Despite concerns about costs, vaccine supply, and tight deadlines, country health leaders have reaffirmed support for highly ambitious polio vaccine plans considered necessary to achieve full global polio eradication. Delegates to the 68th World Health Assembly (WHA) in Geneva approved a resolution last month that urges member states to prepare for a worldwide transfer in 2016 from widely used trivalent oral polio vaccine (OPV) to a bivalent version that withdraws the type 2 component of the vaccine. The move would eliminate from immunization programs the strain of the vaccine most associated with vaccine-derived polio cases. It will be important to carefully watch the preparations for and implementation of these plans over the course of 2015 and into 2016.

The Global Polio Eradication Initiative’s strategic plan for 2013-2018, endorsed by the WHA two years ago, calls for a worldwide vaccine shift now planned for a two-week window in April 2016. The switch would be the first step in eventual withdrawal of all OPV, a live, weakened virus vaccine that in rare instances causes the disease in those vaccinated and sometimes in those around them (55 cases globally last year). Naturally occurring type 2 polio was eliminated worldwide in 1999 and more than 90 percent of all vaccine-derived polio cases are caused by the type 2 component in the vaccine.  In approving the resolution last week, countries recommitted to:

  • Developing national plans by the end of September 2015 for the withdrawal of the type 2 component of OPV and replacement with bivalent OPV;
  • Expediting registration of bivalent OPV for use in routine immunization programs;
  • Implementing national policy for the destruction of residual trivalent OPV stocks.

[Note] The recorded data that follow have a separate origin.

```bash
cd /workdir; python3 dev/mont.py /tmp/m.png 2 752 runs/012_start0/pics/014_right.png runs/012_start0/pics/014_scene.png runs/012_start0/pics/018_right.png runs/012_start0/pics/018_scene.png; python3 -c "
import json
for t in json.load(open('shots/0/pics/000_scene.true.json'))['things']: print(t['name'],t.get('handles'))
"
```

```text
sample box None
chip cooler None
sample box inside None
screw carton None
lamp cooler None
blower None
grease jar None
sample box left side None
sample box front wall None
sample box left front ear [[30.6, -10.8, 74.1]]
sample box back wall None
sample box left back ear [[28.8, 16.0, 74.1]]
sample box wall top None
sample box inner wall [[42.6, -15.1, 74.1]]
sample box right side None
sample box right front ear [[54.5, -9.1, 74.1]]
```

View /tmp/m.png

In another major action connected to the shift, countries also are being asked to introduce at least one dose of the injectable inactivated poliovirus vaccine (IPV) into their national immunization systems, “optimally” before withdrawing type 2 of the OPV. Since it contains a killed virus, IPV protects against all three polio types without the risk of causing the disease. As of May 1, 2015, 87 countries have introduced IPV into their immunization systems. Another 103 have made a formal commitment to begin using the vaccine this year, while an additional four countries have said they intend to introduce it this year. Vaccinating as many children as possible with IPV before the switch is necessary to maintain immunity against type 2 poliovirus as it is withdrawn from OPV. Many countries will continue using both IPV and bivalent OPV for the time being since OPV is less expensive, easier to administer, and confers broader-based immunity within communities.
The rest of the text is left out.